In 2010, the first edition of Mwinen Ko, a monthly community newspaper, was published.
The Nauru Bulletin is managed by the Government Information Office (GIO) and is distributed by email and on the official website on a fortnightly basis.

==Television==
Nauru Television (NTV) -operated by the state-owned, non-commercial Nauru Broadcasting Service- was launched in 1991. In addition to local programmes, it broadcasts programmes from the Australian Broadcasting Corporation's Australia Network and from New Zealand television. It is the only television company in the country.

==Radio==
Radio Nauru, also operated by the Nauru Broadcasting Service, broadcasts local content and programmes from Radio Australia and the British Broadcasting Corporation.

==Media Freedom==
As of 2015, Freedom House classifies Nauru press as "Partly Free". Classified as "free" from 2002 to 2013, it was downgraded to "partly free" in 2014.

There have been several reports of media censorship within Nauru, under President Baron Waqa (elected in 2013). In August 2013, Acting President David Adeang placed a media ban on opposition criticism of the asylum seeker deal between Australia and Nauru. Just over two weeks earlier, media coverage of the July 2013 riot at the Nauru detention centre was restricted.

Police confiscated a video recording of a parliamentary session from Nauru Television in May 2000.

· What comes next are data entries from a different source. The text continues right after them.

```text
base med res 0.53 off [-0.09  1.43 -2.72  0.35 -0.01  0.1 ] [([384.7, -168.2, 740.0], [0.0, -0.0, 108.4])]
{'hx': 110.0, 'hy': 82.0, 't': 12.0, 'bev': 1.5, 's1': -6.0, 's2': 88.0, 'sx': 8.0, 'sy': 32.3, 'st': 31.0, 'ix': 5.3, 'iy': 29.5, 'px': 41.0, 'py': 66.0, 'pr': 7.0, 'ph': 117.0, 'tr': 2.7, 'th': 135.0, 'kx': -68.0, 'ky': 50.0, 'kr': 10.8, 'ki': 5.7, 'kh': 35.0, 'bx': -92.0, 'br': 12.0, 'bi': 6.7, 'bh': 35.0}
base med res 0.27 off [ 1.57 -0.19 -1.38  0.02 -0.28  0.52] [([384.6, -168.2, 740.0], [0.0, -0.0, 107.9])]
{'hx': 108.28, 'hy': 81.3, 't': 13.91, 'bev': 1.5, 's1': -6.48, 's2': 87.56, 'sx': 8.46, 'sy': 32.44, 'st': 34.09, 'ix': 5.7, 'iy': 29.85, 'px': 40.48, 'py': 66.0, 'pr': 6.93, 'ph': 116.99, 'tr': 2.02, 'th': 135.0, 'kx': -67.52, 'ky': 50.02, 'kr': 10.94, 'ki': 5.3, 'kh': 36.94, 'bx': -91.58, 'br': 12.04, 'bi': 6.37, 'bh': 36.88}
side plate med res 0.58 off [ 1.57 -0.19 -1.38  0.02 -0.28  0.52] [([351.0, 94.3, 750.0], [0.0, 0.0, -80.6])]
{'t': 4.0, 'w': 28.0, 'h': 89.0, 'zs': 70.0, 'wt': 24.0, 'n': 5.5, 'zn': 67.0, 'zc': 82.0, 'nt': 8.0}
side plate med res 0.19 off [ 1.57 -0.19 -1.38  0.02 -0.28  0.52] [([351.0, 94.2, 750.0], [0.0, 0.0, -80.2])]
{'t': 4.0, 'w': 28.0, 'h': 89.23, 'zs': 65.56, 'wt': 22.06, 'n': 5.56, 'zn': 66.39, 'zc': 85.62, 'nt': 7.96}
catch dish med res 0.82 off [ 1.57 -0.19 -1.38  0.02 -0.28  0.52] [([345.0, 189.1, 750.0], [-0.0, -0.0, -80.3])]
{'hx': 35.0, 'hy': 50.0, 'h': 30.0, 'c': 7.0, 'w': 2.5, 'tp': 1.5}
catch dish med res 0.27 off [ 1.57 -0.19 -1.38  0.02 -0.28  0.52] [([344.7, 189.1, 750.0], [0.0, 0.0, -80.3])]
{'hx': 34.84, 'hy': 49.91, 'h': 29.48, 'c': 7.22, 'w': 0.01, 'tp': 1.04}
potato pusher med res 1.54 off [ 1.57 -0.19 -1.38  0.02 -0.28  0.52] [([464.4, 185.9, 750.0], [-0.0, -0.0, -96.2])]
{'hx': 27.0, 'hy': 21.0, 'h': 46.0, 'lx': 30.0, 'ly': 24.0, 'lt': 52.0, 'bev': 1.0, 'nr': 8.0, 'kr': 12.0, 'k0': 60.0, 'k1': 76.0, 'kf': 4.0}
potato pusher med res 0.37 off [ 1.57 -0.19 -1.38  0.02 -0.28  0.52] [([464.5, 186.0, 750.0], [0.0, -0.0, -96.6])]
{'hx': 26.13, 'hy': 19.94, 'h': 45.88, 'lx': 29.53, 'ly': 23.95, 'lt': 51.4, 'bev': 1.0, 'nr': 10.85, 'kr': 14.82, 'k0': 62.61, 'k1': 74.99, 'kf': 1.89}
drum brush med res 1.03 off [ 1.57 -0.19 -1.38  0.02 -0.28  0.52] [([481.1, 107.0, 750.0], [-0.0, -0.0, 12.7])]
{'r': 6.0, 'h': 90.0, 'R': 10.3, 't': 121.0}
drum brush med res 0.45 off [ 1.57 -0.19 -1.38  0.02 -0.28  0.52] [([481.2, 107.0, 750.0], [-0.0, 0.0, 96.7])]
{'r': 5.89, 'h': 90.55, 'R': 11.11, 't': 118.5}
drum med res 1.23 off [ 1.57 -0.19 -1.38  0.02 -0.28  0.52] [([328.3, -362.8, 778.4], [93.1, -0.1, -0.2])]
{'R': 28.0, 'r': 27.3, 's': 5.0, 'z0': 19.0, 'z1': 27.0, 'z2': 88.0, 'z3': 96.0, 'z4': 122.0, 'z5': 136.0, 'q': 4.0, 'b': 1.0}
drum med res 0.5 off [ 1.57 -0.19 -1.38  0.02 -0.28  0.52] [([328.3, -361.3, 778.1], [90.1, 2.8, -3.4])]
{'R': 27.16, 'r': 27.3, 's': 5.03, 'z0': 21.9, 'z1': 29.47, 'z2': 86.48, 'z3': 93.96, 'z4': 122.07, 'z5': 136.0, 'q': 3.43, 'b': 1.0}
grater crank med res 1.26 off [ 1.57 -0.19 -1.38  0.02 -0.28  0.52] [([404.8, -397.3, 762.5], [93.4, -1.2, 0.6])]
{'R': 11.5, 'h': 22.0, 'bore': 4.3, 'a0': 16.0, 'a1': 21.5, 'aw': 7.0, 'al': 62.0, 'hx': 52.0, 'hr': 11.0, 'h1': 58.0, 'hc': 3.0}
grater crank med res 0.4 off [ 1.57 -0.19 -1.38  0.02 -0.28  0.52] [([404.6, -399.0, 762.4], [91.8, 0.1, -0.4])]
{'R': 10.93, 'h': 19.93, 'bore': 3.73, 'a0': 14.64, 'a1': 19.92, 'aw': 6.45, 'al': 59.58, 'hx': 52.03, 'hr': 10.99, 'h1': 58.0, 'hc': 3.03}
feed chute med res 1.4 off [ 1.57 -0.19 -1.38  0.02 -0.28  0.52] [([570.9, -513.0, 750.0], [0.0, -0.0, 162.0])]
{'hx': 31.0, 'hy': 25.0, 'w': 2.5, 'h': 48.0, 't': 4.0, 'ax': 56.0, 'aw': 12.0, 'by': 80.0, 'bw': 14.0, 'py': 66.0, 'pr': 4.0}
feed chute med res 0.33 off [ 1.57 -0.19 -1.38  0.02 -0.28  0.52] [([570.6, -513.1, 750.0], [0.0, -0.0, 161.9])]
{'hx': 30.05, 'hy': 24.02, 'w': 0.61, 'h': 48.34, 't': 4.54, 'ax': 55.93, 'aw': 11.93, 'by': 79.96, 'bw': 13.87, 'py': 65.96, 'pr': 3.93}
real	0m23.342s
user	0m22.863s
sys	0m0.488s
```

In January 2014, the visa cost for foreign journalists rose from $200 to $8000. Australian opposition leader Bill Shorten was quoted as saying "There's more than one way to bar the scrutiny of the press ... it could be a measure aimed at discouraging Australian journalists from reporting". However, the Nauruan government has stated that the increase was only intended to provide more revenue for the island, and was not implemented to deter reporting.